I thought this carrot soup was an original idea,
I also usually glaze carrots with maple syrup.

Ingredients:
2 pounds carrots, cleaned
2 onions, diced
1-inch piece ginger, peeled and grated
4 cloves garlic, minced
1/3 cup maple syrup
2 T olive oil more if needed
4 cups chicken stock
Salt and pepper to taste
Whipped cream to serve

Directions:
Preheat oven to 350 degrees.
Slice the carrots about 1/4-inch think.
Line a baking sheet with parchment paper.
In a bowl toss the carrots and onions
with the ginger, garlic, maple syrup
and olive oil and place on the baking sheet.
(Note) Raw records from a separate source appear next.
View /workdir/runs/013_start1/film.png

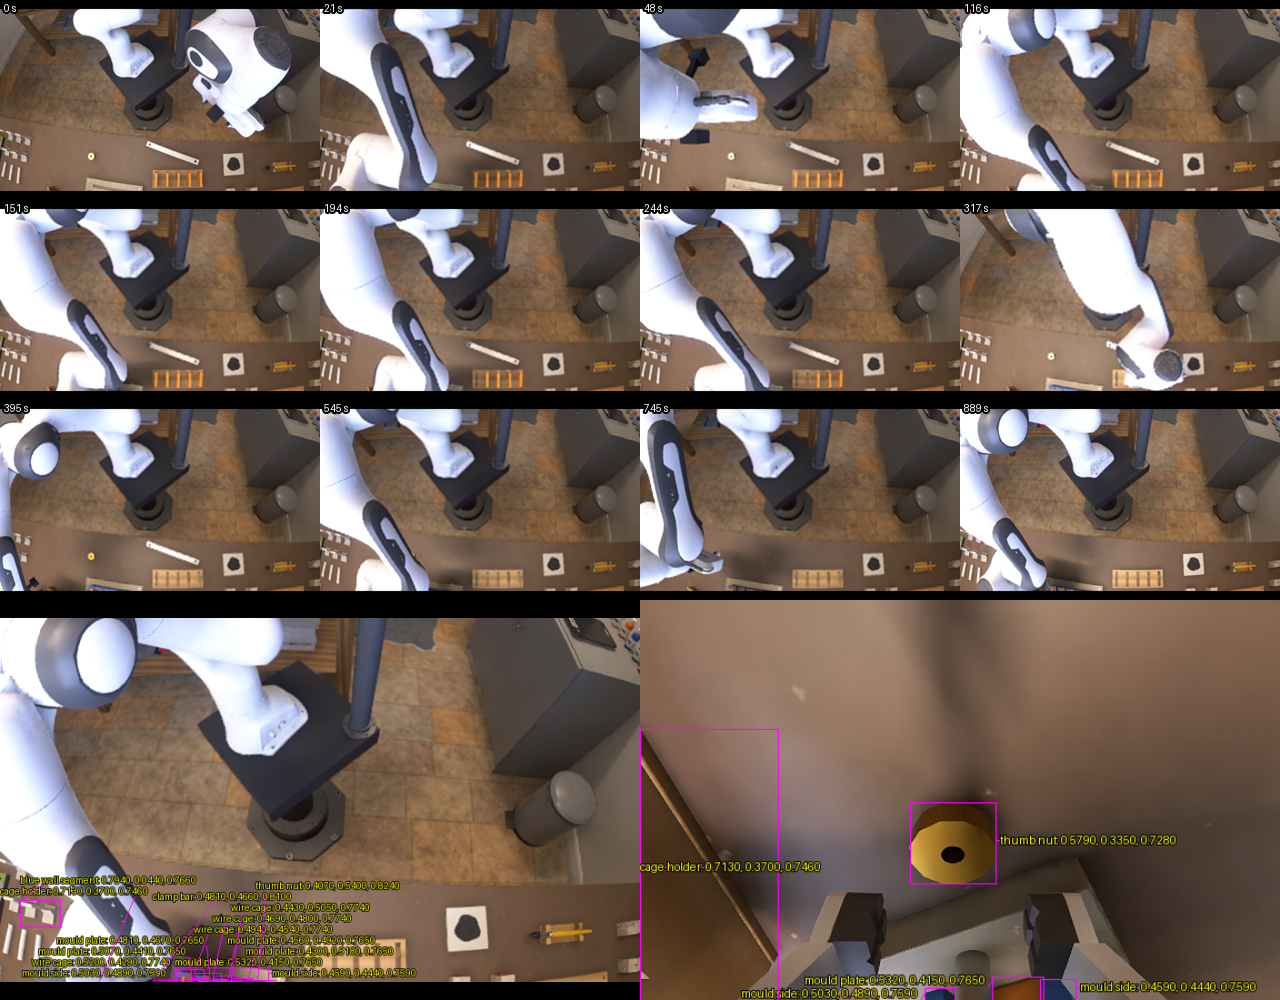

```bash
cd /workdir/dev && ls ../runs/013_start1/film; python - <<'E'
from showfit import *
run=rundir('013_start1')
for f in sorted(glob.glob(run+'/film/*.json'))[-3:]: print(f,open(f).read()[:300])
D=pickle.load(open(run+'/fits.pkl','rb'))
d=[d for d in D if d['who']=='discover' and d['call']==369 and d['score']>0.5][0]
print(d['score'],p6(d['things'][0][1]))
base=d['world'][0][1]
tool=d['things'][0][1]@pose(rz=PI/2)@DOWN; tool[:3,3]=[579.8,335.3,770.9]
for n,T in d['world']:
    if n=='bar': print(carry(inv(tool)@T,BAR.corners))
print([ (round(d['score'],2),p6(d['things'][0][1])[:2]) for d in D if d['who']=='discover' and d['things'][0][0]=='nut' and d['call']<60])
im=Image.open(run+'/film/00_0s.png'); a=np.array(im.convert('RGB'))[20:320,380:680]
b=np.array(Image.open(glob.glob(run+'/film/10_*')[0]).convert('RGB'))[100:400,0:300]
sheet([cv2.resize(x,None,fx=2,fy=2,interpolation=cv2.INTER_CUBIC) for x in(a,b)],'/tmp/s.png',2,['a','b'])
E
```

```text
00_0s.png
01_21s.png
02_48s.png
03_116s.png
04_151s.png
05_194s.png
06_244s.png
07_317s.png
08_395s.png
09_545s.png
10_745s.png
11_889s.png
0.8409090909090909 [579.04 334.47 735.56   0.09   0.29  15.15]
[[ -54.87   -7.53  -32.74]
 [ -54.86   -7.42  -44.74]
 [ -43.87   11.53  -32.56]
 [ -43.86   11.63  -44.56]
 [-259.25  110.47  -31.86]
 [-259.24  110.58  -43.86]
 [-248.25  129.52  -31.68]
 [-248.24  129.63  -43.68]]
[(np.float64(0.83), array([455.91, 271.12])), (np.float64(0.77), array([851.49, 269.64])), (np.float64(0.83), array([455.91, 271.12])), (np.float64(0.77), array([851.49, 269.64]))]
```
Roast for 30-40 minutes, stirring and turning
once or twice during cooking.
If the carrots look like they are drying out,
add more olive oil a tablespoon at a time.
When the carrots and onions begin to soften,
transfer them to a large pot with all of the juices
from the baking sheet and add the chicken stock.
Season with salt and pepper.
Cover and bring to a boil and then simmer
for about 20 minutes until the carrots are completely soft.
Use an immersion blender to puree the soup in the pot,
adding more water or stock as necessary to thin it out.
Serve appetizer portions with whipped cream,
maple syrup and chives.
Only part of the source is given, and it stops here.